The solution appeared, as if on cue, at the funeral, for Maxfield’s junior colleague, Jack Soden, had been waiting for just such an opportunity for years. Jack, who would often be described, in later articles about the estate, as a wizened, wizardly investment adviser when he connected with Priscilla, was in fact a disgruntled young former stockbroker with modest business experience who had majored in English and dreamed of doing something “exciting” rather than “cold-calling doctors.” He had a sense of manifest destiny, “a great sense of wanting to build something, to make something happen.” Like Priscilla, once he had his goal in mind, Jack made a thorough study of how to achieve it, by asking questions and meeting key people. “For about a year I asked people: I’d say, ‘I am just fascinated with your job. How did you get from an accounting firm to this job?’ ” The common denominator, he concluded—the “lesson”—was to place himself in a position where he could meet people he envied and “let them know that I’m looking.” His “short-term solution” was Morgan Maxfield, whom he knew only slightly, socially from a Kansas City bachelor club. Jack Soden quit the brokerage business to accept a position as a glorified
assistant to Morgan, planning to stay for a year or two, with the unabashed ambition of meeting and mingling with the rich and fascinating, with whom Morgan surrounded himself, hoping serendipity would strike. Later, when he had achieved his own success, Soden would distance himself from Morgan, whose reputation had been sullied when he ran for the U.S. House of Representatives and it was revealed that he was married with children, after having achieved notoriety as Bachelor of the Year in Kansas City society. Other allegations surfaced that he had misled the public about his financial status and educational background. Maxfield’s estate ultimately ended in controversy and near poverty, belying his admirers’ contention that he was a financial genius.
Following Morgan’s funeral, Jack Soden, Priscilla Presley, and Bob Wall spent the afternoon in his old office, repeating Morgan anecdotes. Priscilla was concerned about her outstanding investments with Morgan’s company and felt an immediate camaraderie with Jack, who was soft-spoken, polite—and deferential to her. By the end of the day, they had confirmed plans for Priscilla to meet again with Jack during a Wella promotional trip to Missouri at the end of the week so they could talk seriously about Graceland. Jack Soden’s strategy for finding his dream job had worked brilliantly. He had discovered his key person in Priscilla Presley. The two met for breakfast in a coffee shop at the Alameda Plaza Hotel, where Jack scribbled out his thoughts for Graceland on a place mat. “All I remember about that place mat was writing down these things: ‘Graceland’ and Memphis,’ ” he said later. Priscilla, recalled Jack, had been subjected to intense pressure by legal advisers to sell the estate, pay off the taxes, invest the remaining money, and turn the profits over to Lisa.
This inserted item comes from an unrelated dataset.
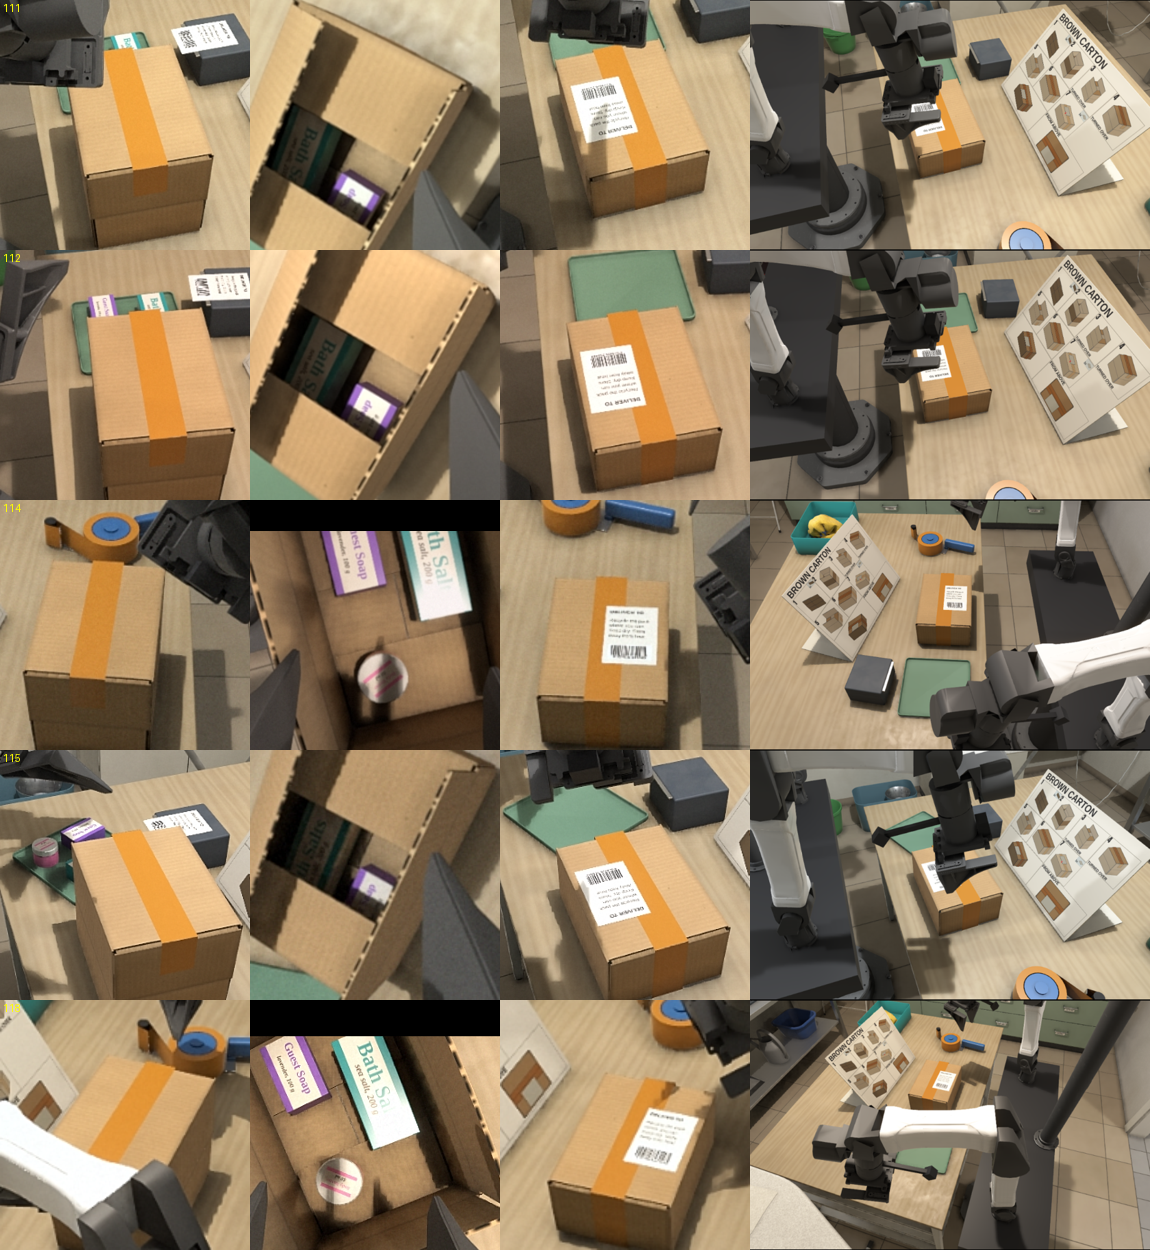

That was, he admitted, the conservative route, but “her instincts were just screaming at her, ‘Don’t sell it.’ ” Jack compared Elvis Presley’s death to Kennedy’s, selling Priscilla on the notion that Elvis’s name was a marketable commodity, like a brand name, with brand-name recognition. He would take credit for suggesting to Priscilla that day the idea of opening Graceland as a permanent museum, claiming Morgan’s plan had been to open the house for six to eight months as a “one-shot deal” and then to create a foundation. “It’s so self-serving to say [that Morgan] didn’t ‘get it’ and I did and that’s made all the difference, you know what I mean?” commented Soden, doing just that.
Whatever the genesis of the plan, by the end of breakfast Priscilla
had targeted her man and made her decision to open Elvis’s estate to the public. Jack Soden, henceforth, would become the very image of Graceland. Never mind that he was not, and never had been, a fan of Elvis Presley. Critics of both Priscilla and Jack Soden would later assert that this indifference, if not aversion, to Elvis was the tie that bound them.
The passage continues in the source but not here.